I listened, but it sounded like Hunter was still on the phone. I could hear him rummaging and prayed he wouldn’t break anything. Then I would kill him.
“I don’t see what the big deal is,” Renee said. “I mean, it would be the same if one of us had a boyfriend staying over. Paul stayed over all the time when Darah and I lived here last year.”
“But that was because you were sleeping with him,” I said.
“Maybe I’ll sleep with Hunter,” she shot back. Renee had broken up with Paul extremely recently and was on the prowl for a rebound. We all knew she and Paul were meant to be and that they would eventually realize that, but Renee was still in the anger stage.
“Are you uncomfortable with staying with him, Taylor? It’s okay if you are,” Darah said.
“I can’t imagine why I would be uncomfortable about sharing an extremely small room with a guy I’ve known all of a half hour who keeps making creepy comments. Can’t imagine why I’d have a problem with that.”
“If you want, Renee and I can switch. I’ll stay with him, and Renee can stay with you,” Darah said.
“Why can’t he stay with me?” Renee whined.
“Because you’ll rape him in his sleep,” I said.
“You can’t rape the willing, Tay,” she said, winking.
“You’re disgusting.”
“How about we draw straws?” Darah said.
“Do we even have straws?” Renee said. “How about we do numbers or something? Here,” she said, grabbing a UMaine notepad that someone had left on the kitchen counter, along with a pen. “I’ll write our names down and we’ll put it in…” She grabbed the baseball cap I’d discarded earlier. “And Hunter will pick. There you go. Problem solved.”
My door opened and Hunter emerged, another grin on his face.
“You weren’t talking about me, were you?”
Like he didn’t know. I rolled my eyes as Renee wrote each of our names on little bits of paper and tossed them in my hat.
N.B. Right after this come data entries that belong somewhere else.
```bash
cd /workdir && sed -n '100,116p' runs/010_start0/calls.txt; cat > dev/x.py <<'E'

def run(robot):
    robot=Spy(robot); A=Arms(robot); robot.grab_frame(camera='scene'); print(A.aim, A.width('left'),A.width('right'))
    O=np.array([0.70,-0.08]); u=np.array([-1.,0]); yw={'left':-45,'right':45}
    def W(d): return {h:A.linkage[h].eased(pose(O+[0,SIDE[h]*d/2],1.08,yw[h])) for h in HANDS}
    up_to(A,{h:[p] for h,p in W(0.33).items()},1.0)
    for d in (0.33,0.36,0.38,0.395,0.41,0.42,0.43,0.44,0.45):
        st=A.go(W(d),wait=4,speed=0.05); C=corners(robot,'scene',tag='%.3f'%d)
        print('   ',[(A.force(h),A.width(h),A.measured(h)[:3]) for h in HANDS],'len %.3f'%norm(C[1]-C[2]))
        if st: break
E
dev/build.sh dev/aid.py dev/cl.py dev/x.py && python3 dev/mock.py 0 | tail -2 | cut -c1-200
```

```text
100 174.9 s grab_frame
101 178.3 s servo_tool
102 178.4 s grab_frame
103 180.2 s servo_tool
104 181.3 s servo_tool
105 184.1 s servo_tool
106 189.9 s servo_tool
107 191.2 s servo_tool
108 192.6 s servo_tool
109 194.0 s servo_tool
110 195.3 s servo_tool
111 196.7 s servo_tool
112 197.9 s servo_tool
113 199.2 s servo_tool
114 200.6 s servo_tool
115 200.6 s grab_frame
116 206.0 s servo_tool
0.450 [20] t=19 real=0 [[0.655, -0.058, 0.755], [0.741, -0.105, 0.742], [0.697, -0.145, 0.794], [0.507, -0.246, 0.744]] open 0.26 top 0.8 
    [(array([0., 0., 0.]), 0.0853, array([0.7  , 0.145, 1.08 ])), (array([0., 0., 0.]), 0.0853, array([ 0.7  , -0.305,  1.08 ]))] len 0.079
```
She put her hand over the top and shook it up.
“Pick one,” she said, shoving the hat in his face.
“Okay,” he said, sticking his hand in and pulling out a folded slip of paper. Renee slowly unfolded it. We all waited as she paused dramatically.
“Taylor,” she said, turning it around so we could all read my name in black-and-white.
“Shit,” I said.
“What’s with all the peacock stuff?”
It was an hour later, and I was just as stuck with Hunter as I was when he’d walked in the door. I’d even gone down to housing, which was right down the hill from our dorm, but no one was there. Too busy making sure the freshmen didn’t collapse under the weight of their massive electronics when they carried them down the hall, no doubt.
I was doing my best to ignore Hunter, but he wouldn’t shut up. Clearly, he was one of those guys who liked to chat.
“Don’t you know peacock feathers are bad luck?” Out of the corner of my eye, his biceps with the seven tattoo flexed as he pulled a couple of shirts out of his footlocker.
Yes, I did know they were bad luck for most people. It was none of his business why I had them everywhere, including on my comforter, hung in frames on the wall and strung on a dream catcher my sister had given me. It was none of his goddamn business.
I wished Tawny was here. My sister would have known exactly what to say to Hunter to get him to leave. She couldn’t get out of her work as a paralegal, and Mom couldn’t get off work, either. I guess they figured since I was a sophomore, moving wasn’t such a big deal. Still, I missed Tawny.